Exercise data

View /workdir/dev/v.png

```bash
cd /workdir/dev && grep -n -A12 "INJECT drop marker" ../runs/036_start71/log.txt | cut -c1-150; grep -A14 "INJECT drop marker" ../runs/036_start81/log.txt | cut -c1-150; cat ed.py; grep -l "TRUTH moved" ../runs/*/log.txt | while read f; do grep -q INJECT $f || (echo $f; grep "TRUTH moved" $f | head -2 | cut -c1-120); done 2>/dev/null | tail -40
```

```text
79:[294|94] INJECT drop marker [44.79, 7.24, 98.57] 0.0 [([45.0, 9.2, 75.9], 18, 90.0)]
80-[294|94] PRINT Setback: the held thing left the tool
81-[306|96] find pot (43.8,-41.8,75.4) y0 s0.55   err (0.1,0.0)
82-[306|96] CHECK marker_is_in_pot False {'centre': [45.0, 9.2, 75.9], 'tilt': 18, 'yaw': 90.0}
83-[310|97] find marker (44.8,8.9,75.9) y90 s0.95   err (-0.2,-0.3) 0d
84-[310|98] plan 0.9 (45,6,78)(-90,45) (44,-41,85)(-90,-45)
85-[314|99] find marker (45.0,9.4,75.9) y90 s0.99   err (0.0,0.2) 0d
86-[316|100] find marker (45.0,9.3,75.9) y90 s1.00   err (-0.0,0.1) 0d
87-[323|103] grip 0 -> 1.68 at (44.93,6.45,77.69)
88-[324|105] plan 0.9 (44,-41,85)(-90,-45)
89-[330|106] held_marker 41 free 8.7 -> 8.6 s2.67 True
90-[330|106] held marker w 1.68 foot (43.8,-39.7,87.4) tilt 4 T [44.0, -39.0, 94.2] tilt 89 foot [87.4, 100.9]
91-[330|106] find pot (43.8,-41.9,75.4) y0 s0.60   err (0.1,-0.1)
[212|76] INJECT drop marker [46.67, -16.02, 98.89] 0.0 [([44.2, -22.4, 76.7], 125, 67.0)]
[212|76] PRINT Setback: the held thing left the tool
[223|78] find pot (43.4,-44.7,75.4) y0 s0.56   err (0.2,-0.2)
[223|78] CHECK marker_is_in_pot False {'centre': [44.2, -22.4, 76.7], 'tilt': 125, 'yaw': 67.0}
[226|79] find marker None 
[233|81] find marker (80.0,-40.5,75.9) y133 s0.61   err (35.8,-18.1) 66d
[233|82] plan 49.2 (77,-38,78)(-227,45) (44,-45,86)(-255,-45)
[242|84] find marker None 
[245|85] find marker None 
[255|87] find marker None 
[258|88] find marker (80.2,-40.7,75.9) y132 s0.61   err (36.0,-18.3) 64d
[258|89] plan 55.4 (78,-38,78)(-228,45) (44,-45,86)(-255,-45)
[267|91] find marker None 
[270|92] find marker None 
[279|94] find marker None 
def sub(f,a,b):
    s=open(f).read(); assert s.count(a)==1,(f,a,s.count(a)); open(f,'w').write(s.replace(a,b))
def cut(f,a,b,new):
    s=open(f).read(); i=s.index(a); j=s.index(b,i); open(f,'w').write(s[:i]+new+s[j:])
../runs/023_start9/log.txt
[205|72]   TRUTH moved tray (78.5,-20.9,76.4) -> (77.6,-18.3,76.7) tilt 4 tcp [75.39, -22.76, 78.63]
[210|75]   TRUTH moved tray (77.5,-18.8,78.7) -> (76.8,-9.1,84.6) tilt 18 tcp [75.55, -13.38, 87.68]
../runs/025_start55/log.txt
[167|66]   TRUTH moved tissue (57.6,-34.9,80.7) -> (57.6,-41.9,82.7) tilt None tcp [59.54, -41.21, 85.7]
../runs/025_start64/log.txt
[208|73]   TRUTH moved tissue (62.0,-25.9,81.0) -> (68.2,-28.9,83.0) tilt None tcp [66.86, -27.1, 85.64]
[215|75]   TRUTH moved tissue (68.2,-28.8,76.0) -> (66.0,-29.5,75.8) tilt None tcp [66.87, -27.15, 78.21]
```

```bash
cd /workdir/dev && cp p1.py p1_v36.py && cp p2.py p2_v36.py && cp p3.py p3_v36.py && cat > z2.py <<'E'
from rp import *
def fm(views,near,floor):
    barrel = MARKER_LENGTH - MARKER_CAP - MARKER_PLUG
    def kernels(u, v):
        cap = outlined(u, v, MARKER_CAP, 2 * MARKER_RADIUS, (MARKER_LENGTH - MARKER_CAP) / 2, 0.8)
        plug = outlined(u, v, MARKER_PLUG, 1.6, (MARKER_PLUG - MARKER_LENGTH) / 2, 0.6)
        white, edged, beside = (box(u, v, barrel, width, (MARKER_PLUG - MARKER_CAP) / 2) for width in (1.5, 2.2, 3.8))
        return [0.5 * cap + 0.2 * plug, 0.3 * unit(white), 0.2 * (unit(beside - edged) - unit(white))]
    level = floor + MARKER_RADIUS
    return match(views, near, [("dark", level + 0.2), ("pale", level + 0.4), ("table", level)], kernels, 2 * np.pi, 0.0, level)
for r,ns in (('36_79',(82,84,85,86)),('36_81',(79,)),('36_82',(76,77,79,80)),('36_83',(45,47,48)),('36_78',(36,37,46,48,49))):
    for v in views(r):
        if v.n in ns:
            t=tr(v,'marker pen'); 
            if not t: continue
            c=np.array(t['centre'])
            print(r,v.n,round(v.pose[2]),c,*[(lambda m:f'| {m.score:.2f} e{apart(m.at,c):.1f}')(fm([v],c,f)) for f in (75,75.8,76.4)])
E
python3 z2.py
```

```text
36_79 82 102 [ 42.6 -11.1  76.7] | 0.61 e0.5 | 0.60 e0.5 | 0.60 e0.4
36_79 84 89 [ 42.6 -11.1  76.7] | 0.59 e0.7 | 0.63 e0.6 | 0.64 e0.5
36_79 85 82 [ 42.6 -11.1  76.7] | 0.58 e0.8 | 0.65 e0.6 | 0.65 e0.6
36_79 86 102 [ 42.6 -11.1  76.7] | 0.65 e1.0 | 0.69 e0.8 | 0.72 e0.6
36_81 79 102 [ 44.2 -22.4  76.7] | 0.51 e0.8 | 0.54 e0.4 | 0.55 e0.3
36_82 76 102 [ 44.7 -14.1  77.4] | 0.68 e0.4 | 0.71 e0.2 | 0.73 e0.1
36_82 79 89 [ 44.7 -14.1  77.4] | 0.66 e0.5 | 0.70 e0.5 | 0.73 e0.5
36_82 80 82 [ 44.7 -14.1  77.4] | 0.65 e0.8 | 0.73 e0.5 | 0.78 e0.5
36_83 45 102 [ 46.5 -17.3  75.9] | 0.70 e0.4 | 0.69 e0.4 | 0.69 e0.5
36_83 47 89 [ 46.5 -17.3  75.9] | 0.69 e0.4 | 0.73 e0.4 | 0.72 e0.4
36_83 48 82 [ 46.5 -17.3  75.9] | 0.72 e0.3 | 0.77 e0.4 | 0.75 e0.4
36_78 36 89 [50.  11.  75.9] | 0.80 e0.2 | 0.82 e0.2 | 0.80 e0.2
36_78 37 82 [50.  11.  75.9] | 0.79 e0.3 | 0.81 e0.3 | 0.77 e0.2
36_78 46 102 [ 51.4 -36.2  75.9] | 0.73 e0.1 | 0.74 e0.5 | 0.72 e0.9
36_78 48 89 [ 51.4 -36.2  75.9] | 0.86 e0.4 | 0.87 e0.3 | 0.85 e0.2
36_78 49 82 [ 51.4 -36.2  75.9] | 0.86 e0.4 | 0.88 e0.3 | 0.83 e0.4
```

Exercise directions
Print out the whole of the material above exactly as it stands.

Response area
View /workdir/dev/v.png

```bash
cd /workdir/dev && grep -n -A12 "INJECT drop marker" ../runs/036_start71/log.txt | cut -c1-150; grep -A14 "INJECT drop marker" ../runs/036_start81/log.txt | cut -c1-150; cat ed.py; grep -l "TRUTH moved" ../runs/*/log.txt | while read f; do grep -q INJECT $f || (echo $f; grep "TRUTH moved" $f | head -2 | cut -c1-120); done 2>/dev/null | tail -40
```

```text
79:[294|94] INJECT drop marker [44.79, 7.24, 98.57] 0.0 [([45.0, 9.2, 75.9], 18, 90.0)]
80-[294|94] PRINT Setback: the held thing left the tool
81-[306|96] find pot (43.8,-41.8,75.4) y0 s0.55   err (0.1,0.0)
82-[306|96] CHECK marker_is_in_pot False {'centre': [45.0, 9.2, 75.9], 'tilt': 18, 'yaw': 90.0}
83-[310|97] find marker (44.8,8.9,75.9) y90 s0.95   err (-0.2,-0.3) 0d
84-[310|98] plan 0.9 (45,6,78)(-90,45) (44,-41,85)(-90,-45)
85-[314|99] find marker (45.0,9.4,75.9) y90 s0.99   err (0.0,0.2) 0d
86-[316|100] find marker (45.0,9.3,75.9) y90 s1.00   err (-0.0,0.1) 0d
87-[323|103] grip 0 -> 1.68 at (44.93,6.45,77.69)
88-[324|105] plan 0.9 (44,-41,85)(-90,-45)
89-[330|106] held_marker 41 free 8.7 -> 8.6 s2.67 True
90-[330|106] held marker w 1.68 foot (43.8,-39.7,87.4) tilt 4 T [44.0, -39.0, 94.2] tilt 89 foot [87.4, 100.9]
91-[330|106] find pot (43.8,-41.9,75.4) y0 s0.60   err (0.1,-0.1)
[212|76] INJECT drop marker [46.67, -16.02, 98.89] 0.0 [([44.2, -22.4, 76.7], 125, 67.0)]
[212|76] PRINT Setback: the held thing left the tool
[223|78] find pot (43.4,-44.7,75.4) y0 s0.56   err (0.2,-0.2)
[223|78] CHECK marker_is_in_pot False {'centre': [44.2, -22.4, 76.7], 'tilt': 125, 'yaw': 67.0}
[226|79] find marker None 
[233|81] find marker (80.0,-40.5,75.9) y133 s0.61   err (35.8,-18.1) 66d
[233|82] plan 49.2 (77,-38,78)(-227,45) (44,-45,86)(-255,-45)
[242|84] find marker None 
[245|85] find marker None 
[255|87] find marker None 
[258|88] find marker (80.2,-40.7,75.9) y132 s0.61   err (36.0,-18.3) 64d
[258|89] plan 55.4 (78,-38,78)(-228,45) (44,-45,86)(-255,-45)
[267|91] find marker None 
[270|92] find marker None 
[279|94] find marker None 
def sub(f,a,b):
    s=open(f).read(); assert s.count(a)==1,(f,a,s.count(a)); open(f,'w').write(s.replace(a,b))
def cut(f,a,b,new):
    s=open(f).read(); i=s.index(a); j=s.index(b,i); open(f,'w').write(s[:i]+new+s[j:])
../runs/023_start9/log.txt
[205|72]   TRUTH moved tray (78.5,-20.9,76.4) -> (77.6,-18.3,76.7) tilt 4 tcp [75.39, -22.76, 78.63]
[210|75]   TRUTH moved tray (77.5,-18.8,78.7) -> (76.8,-9.1,84.6) tilt 18 tcp [75.55, -13.38, 87.68]
../runs/025_start55/log.txt
[167|66]   TRUTH moved tissue (57.6,-34.9,80.7) -> (57.6,-41.9,82.7) tilt None tcp [59.54, -41.21, 85.7]
../runs/025_start64/log.txt
[208|73]   TRUTH moved tissue (62.0,-25.9,81.0) -> (68.2,-28.9,83.0) tilt None tcp [66.86, -27.1, 85.64]
[215|75]   TRUTH moved tissue (68.2,-28.8,76.0) -> (66.0,-29.5,75.8) tilt None tcp [66.87, -27.15, 78.21]
```

```bash
cd /workdir/dev && cp p1.py p1_v36.py && cp p2.py p2_v36.py && cp p3.py p3_v36.py && cat > z2.py <<'E'
from rp import *
def fm(views,near,floor):
    barrel = MARKER_LENGTH - MARKER_CAP - MARKER_PLUG
    def kernels(u, v):
        cap = outlined(u, v, MARKER_CAP, 2 * MARKER_RADIUS, (MARKER_LENGTH - MARKER_CAP) / 2, 0.8)
        plug = outlined(u, v, MARKER_PLUG, 1.6, (MARKER_PLUG - MARKER_LENGTH) / 2, 0.6)
        white, edged, beside = (box(u, v, barrel, width, (MARKER_PLUG - MARKER_CAP) / 2) for width in (1.5, 2.2, 3.8))
        return [0.5 * cap + 0.2 * plug, 0.3 * unit(white), 0.2 * (unit(beside - edged) - unit(white))]
    level = floor + MARKER_RADIUS
    return match(views, near, [("dark", level + 0.2), ("pale", level + 0.4), ("table", level)], kernels, 2 * np.pi, 0.0, level)
for r,ns in (('36_79',(82,84,85,86)),('36_81',(79,)),('36_82',(76,77,79,80)),('36_83',(45,47,48)),('36_78',(36,37,46,48,49))):
    for v in views(r):
        if v.n in ns:
            t=tr(v,'marker pen'); 
            if not t: continue
            c=np.array(t['centre'])
            print(r,v.n,round(v.pose[2]),c,*[(lambda m:f'| {m.score:.2f} e{apart(m.at,c):.1f}')(fm([v],c,f)) for f in (75,75.8,76.4)])
E
python3 z2.py
```

```text
36_79 82 102 [ 42.6 -11.1  76.7] | 0.61 e0.5 | 0.60 e0.5 | 0.60 e0.4
36_79 84 89 [ 42.6 -11.1  76.7] | 0.59 e0.7 | 0.63 e0.6 | 0.64 e0.5
36_79 85 82 [ 42.6 -11.1  76.7] | 0.58 e0.8 | 0.65 e0.6 | 0.65 e0.6
36_79 86 102 [ 42.6 -11.1  76.7] | 0.65 e1.0 | 0.69 e0.8 | 0.72 e0.6
36_81 79 102 [ 44.2 -22.4  76.7] | 0.51 e0.8 | 0.54 e0.4 | 0.55 e0.3
36_82 76 102 [ 44.7 -14.1  77.4] | 0.68 e0.4 | 0.71 e0.2 | 0.73 e0.1
36_82 79 89 [ 44.7 -14.1  77.4] | 0.66 e0.5 | 0.70 e0.5 | 0.73 e0.5
36_82 80 82 [ 44.7 -14.1  77.4] | 0.65 e0.8 | 0.73 e0.5 | 0.78 e0.5
36_83 45 102 [ 46.5 -17.3  75.9] | 0.70 e0.4 | 0.69 e0.4 | 0.69 e0.5
36_83 47 89 [ 46.5 -17.3  75.9] | 0.69 e0.4 | 0.73 e0.4 | 0.72 e0.4
36_83 48 82 [ 46.5 -17.3  75.9] | 0.72 e0.3 | 0.77 e0.4 | 0.75 e0.4
36_78 36 89 [50.  11.  75.9] | 0.80 e0.2 | 0.82 e0.2 | 0.80 e0.2
36_78 37 82 [50.  11.  75.9] | 0.79 e0.3 | 0.81 e0.3 | 0.77 e0.2
36_78 46 102 [ 51.4 -36.2  75.9] | 0.73 e0.1 | 0.74 e0.5 | 0.72 e0.9
36_78 48 89 [ 51.4 -36.2  75.9] | 0.86 e0.4 | 0.87 e0.3 | 0.85 e0.2
36_78 49 82 [ 51.4 -36.2  75.9] | 0.86 e0.4 | 0.88 e0.3 | 0.83 e0.4
```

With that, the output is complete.